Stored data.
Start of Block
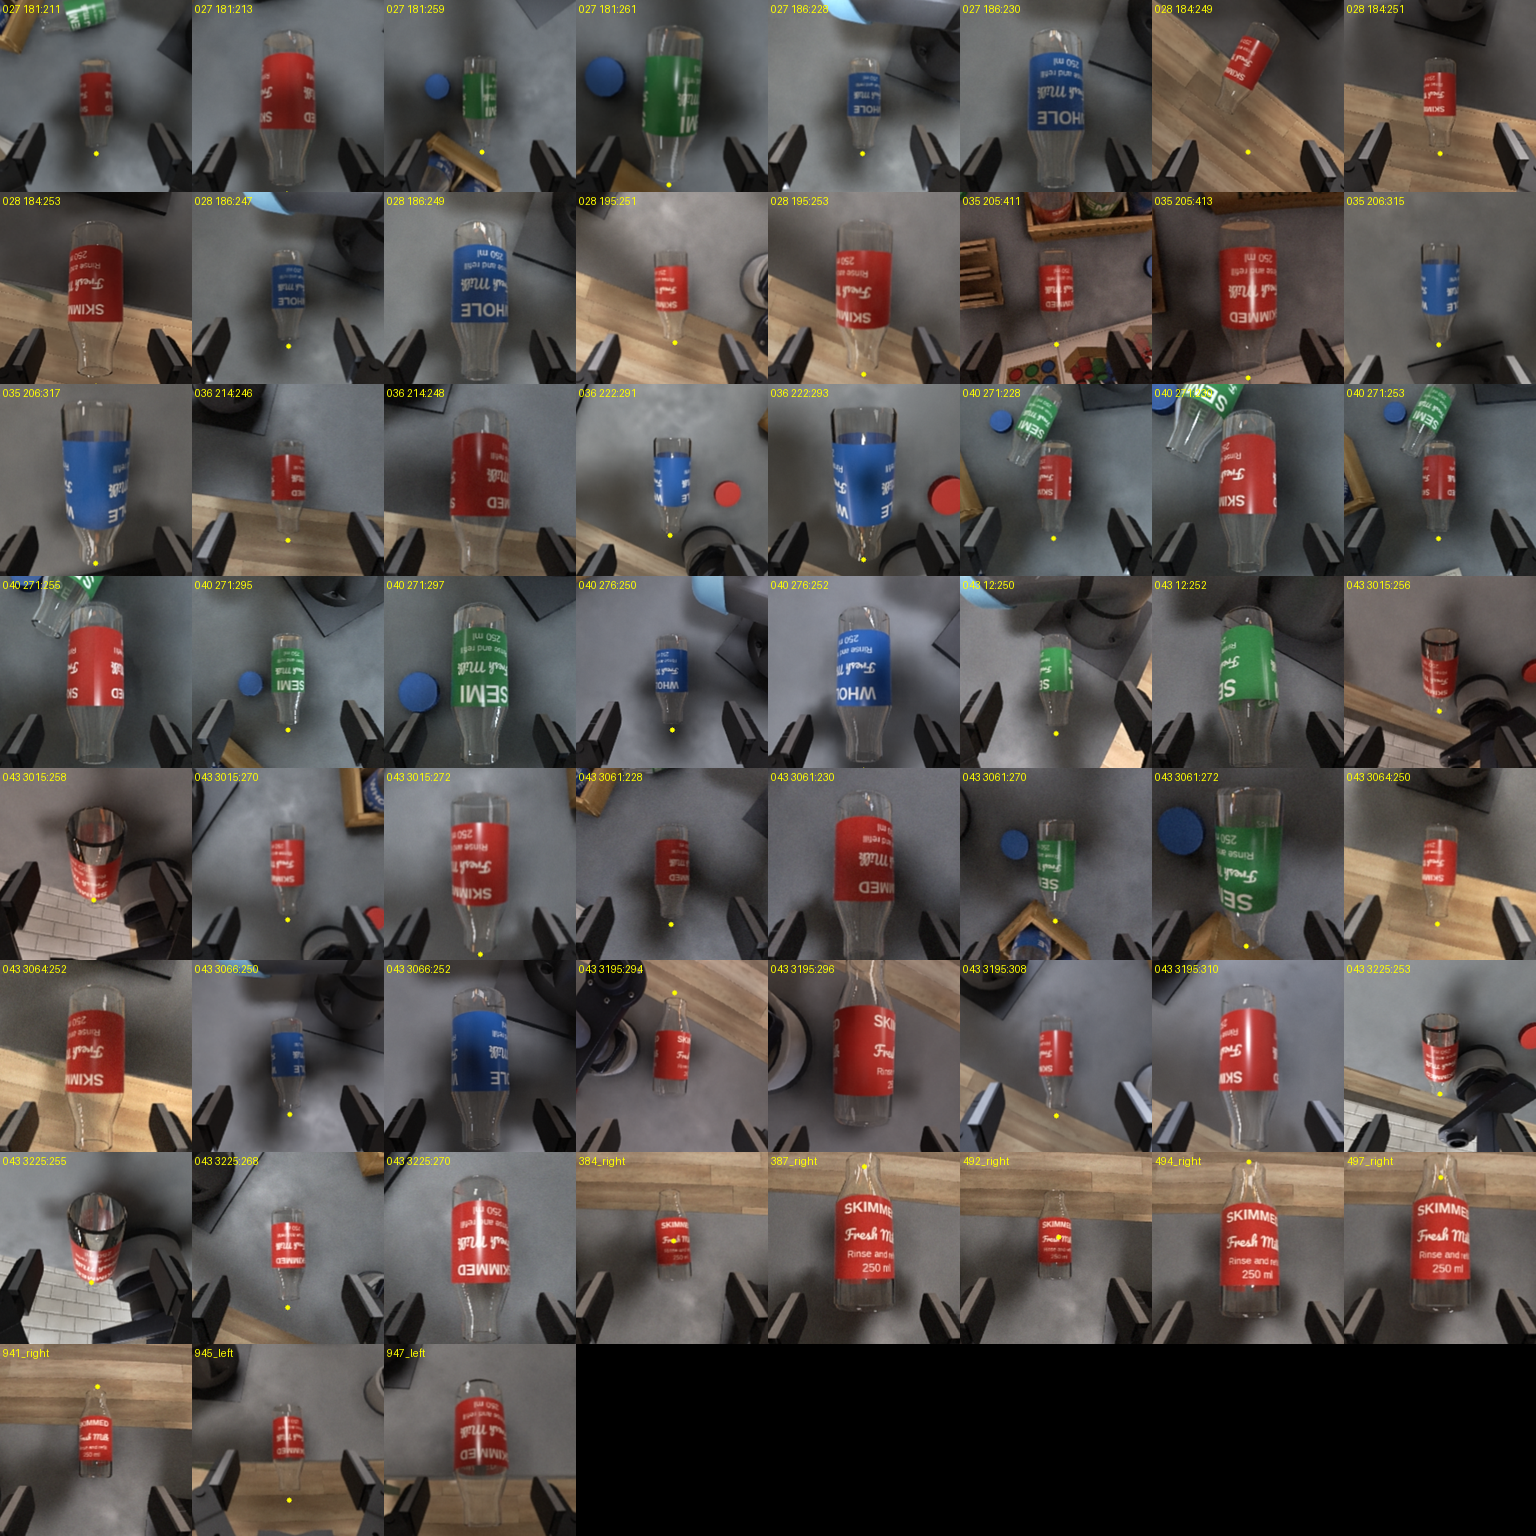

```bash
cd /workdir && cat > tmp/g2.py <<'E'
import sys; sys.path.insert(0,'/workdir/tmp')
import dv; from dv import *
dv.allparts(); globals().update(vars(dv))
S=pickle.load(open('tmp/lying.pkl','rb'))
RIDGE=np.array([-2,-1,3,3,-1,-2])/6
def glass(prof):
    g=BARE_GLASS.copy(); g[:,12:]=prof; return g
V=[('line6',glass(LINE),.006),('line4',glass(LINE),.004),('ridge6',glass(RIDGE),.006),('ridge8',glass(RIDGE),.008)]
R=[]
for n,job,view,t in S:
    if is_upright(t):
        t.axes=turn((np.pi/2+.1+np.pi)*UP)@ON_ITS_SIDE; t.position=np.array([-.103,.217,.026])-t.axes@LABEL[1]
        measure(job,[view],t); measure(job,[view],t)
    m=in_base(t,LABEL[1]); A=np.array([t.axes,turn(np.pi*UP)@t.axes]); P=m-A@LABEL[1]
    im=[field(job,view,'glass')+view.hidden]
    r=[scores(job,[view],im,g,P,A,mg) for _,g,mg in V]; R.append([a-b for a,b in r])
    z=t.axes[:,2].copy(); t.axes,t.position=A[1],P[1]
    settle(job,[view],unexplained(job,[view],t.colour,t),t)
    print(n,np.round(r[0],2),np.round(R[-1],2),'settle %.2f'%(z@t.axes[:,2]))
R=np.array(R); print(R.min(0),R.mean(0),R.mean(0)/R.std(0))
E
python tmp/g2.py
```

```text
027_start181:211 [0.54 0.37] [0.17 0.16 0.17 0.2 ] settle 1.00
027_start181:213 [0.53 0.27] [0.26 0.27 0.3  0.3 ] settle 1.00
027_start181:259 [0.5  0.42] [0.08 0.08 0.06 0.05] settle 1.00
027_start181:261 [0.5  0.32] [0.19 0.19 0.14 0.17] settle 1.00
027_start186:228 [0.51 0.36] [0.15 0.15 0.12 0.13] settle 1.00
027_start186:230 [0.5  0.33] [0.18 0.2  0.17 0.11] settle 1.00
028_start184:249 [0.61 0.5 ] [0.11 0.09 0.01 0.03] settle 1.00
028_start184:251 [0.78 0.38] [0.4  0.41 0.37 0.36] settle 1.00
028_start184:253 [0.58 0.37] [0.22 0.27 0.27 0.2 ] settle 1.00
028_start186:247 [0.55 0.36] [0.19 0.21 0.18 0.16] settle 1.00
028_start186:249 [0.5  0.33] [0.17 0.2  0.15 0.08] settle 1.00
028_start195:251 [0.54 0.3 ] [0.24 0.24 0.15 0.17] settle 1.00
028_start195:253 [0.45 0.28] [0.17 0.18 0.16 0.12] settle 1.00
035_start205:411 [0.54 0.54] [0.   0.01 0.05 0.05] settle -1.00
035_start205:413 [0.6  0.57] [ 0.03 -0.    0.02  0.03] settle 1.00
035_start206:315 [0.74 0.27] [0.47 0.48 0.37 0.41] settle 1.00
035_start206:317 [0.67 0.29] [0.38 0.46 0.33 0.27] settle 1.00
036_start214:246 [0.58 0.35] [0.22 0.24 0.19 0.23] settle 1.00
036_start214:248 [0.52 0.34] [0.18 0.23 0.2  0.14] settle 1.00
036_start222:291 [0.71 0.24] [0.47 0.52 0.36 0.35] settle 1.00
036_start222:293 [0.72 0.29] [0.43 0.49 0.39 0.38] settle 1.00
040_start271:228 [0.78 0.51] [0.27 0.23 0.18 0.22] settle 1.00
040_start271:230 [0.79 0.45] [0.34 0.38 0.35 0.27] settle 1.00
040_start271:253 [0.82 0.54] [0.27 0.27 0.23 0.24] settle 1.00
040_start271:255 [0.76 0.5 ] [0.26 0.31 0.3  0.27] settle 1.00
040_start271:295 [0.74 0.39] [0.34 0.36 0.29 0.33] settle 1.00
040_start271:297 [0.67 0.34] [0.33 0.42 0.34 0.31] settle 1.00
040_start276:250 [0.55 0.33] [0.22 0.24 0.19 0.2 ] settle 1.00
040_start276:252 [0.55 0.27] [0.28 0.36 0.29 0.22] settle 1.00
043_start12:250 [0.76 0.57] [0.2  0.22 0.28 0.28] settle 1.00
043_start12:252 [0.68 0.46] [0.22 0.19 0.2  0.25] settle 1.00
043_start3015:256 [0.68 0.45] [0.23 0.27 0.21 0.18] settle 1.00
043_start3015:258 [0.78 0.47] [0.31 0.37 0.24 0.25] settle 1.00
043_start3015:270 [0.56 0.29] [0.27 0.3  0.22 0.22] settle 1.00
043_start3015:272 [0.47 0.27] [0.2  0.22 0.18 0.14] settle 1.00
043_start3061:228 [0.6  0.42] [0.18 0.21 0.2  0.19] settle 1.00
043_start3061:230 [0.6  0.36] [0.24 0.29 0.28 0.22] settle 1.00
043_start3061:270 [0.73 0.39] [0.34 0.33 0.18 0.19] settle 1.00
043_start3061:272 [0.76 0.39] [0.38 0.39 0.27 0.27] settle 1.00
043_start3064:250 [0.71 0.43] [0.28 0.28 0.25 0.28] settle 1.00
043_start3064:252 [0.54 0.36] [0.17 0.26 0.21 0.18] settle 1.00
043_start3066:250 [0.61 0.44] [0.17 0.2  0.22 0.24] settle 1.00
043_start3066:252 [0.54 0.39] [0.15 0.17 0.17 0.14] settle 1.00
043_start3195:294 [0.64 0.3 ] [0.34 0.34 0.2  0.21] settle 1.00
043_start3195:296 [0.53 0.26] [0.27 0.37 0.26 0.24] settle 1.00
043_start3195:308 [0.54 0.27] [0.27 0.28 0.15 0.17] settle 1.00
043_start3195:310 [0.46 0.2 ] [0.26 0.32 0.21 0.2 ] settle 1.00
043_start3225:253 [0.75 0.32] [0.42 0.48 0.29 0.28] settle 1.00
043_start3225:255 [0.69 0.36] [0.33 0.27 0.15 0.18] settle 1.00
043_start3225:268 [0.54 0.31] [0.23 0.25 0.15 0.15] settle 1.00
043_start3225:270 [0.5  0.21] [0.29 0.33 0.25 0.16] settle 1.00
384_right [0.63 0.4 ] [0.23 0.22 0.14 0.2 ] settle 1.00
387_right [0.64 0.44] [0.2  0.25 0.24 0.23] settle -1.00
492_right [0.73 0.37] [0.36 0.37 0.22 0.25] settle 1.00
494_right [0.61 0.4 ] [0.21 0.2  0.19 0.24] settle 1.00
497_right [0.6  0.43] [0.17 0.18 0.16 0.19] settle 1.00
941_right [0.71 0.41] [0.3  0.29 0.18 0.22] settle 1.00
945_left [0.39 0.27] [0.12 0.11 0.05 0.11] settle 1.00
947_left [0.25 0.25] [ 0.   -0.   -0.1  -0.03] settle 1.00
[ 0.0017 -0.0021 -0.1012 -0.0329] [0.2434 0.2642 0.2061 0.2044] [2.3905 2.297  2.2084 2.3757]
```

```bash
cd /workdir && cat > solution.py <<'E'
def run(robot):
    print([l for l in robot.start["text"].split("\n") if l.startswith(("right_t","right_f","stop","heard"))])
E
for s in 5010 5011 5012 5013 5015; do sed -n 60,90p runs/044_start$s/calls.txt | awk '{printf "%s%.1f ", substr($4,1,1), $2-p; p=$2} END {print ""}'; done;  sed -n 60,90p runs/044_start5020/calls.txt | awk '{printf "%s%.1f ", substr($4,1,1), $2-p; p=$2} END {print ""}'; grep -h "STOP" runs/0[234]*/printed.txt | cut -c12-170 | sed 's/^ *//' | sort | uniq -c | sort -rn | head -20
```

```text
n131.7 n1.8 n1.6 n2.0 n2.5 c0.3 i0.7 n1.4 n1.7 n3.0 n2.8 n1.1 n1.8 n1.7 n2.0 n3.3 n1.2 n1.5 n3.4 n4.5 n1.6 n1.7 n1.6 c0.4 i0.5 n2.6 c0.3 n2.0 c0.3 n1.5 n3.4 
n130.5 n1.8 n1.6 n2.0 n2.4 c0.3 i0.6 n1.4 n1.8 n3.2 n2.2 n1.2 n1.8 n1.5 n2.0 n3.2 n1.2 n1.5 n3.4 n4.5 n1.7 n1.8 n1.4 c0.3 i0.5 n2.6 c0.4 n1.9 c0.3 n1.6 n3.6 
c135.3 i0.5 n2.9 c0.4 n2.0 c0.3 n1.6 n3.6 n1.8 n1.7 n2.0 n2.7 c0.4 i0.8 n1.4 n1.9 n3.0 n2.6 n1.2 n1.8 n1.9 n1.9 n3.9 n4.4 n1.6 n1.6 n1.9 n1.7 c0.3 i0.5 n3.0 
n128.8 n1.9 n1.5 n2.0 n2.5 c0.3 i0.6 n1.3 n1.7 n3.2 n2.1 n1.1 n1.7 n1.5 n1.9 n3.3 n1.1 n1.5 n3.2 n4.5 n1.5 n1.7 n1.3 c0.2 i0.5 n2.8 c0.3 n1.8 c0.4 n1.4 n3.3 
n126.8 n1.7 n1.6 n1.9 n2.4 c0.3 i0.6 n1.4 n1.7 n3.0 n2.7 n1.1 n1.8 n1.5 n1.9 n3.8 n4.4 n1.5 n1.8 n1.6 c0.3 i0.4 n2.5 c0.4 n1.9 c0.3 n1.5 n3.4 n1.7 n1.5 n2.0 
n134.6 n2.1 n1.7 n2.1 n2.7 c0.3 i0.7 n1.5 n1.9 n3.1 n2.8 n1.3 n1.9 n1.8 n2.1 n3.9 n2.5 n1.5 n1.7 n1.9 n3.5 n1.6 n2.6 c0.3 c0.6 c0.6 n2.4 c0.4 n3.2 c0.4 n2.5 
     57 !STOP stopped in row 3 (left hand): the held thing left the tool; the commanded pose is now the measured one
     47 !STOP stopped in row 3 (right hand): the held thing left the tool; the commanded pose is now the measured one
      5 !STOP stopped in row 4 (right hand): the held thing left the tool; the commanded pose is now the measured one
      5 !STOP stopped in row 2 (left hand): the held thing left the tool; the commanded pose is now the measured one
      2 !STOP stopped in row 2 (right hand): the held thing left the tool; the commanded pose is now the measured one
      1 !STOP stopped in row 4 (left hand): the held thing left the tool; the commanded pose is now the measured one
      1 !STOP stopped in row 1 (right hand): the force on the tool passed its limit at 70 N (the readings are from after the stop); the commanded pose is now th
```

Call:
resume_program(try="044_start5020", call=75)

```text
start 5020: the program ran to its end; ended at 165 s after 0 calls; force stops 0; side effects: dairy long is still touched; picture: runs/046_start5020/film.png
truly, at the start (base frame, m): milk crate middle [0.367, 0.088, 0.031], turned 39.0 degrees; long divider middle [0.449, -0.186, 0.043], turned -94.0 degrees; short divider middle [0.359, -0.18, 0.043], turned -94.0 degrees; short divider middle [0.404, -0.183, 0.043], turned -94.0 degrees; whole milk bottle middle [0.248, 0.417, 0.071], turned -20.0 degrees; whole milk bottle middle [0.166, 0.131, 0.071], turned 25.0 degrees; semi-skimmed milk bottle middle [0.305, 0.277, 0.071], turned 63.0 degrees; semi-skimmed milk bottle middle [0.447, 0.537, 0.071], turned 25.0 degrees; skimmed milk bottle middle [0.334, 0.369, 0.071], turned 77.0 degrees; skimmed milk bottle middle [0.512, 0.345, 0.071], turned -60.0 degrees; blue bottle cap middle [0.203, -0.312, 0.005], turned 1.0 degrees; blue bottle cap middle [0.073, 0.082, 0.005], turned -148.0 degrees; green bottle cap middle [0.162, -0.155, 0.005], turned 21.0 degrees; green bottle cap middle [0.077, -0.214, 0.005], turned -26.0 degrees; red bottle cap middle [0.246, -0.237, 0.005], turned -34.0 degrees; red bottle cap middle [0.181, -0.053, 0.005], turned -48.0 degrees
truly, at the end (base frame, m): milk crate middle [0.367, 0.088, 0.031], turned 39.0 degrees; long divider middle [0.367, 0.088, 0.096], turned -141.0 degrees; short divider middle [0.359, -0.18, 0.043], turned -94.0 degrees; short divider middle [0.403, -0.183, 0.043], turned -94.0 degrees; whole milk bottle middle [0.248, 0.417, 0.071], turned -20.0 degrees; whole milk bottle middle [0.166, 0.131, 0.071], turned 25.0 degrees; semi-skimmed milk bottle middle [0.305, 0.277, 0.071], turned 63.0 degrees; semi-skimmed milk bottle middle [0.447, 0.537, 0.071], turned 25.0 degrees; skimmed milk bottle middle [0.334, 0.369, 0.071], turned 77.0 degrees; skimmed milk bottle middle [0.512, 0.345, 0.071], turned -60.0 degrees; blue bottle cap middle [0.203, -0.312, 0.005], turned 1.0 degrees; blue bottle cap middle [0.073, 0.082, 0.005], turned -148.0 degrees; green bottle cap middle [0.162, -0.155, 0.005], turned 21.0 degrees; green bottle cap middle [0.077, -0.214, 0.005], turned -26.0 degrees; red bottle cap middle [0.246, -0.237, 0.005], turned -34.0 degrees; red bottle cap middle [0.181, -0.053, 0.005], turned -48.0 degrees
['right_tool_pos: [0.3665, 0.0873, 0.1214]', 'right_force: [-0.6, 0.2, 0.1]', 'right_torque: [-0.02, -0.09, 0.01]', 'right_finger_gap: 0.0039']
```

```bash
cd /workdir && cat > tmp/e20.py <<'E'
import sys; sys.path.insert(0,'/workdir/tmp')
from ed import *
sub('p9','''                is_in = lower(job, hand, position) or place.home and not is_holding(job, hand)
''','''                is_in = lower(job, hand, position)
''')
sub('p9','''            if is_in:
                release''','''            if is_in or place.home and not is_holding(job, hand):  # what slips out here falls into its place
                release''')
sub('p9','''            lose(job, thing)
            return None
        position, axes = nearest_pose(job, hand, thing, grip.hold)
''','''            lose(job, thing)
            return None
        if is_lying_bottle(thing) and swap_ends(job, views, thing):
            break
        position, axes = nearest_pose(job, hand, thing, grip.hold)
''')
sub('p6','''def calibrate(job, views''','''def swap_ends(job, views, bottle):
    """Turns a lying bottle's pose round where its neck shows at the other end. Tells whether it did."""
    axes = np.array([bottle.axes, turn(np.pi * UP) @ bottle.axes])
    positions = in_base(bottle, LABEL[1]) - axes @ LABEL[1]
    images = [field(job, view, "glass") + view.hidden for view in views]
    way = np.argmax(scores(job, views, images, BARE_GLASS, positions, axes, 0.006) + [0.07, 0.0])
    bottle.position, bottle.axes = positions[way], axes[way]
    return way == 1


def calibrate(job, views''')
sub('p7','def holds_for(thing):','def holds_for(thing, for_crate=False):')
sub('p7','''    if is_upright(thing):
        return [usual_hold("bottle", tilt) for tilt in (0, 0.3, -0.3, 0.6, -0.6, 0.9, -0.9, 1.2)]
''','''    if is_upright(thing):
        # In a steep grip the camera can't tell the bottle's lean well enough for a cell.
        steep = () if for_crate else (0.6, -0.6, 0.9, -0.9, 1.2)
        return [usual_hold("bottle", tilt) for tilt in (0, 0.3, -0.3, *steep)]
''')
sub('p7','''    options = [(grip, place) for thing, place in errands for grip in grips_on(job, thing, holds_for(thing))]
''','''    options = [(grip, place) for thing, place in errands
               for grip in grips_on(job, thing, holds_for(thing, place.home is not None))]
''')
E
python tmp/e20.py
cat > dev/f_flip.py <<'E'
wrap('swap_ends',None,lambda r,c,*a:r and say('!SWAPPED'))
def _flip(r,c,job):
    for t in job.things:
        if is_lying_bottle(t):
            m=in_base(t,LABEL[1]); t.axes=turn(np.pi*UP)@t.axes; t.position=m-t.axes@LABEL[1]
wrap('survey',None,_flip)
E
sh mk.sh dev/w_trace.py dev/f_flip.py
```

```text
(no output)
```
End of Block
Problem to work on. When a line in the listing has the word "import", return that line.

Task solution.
import sys; sys.path.insert(0,'/workdir/tmp')
import dv; from dv import *
import sys; sys.path.insert(0,'/workdir/tmp')
from ed import *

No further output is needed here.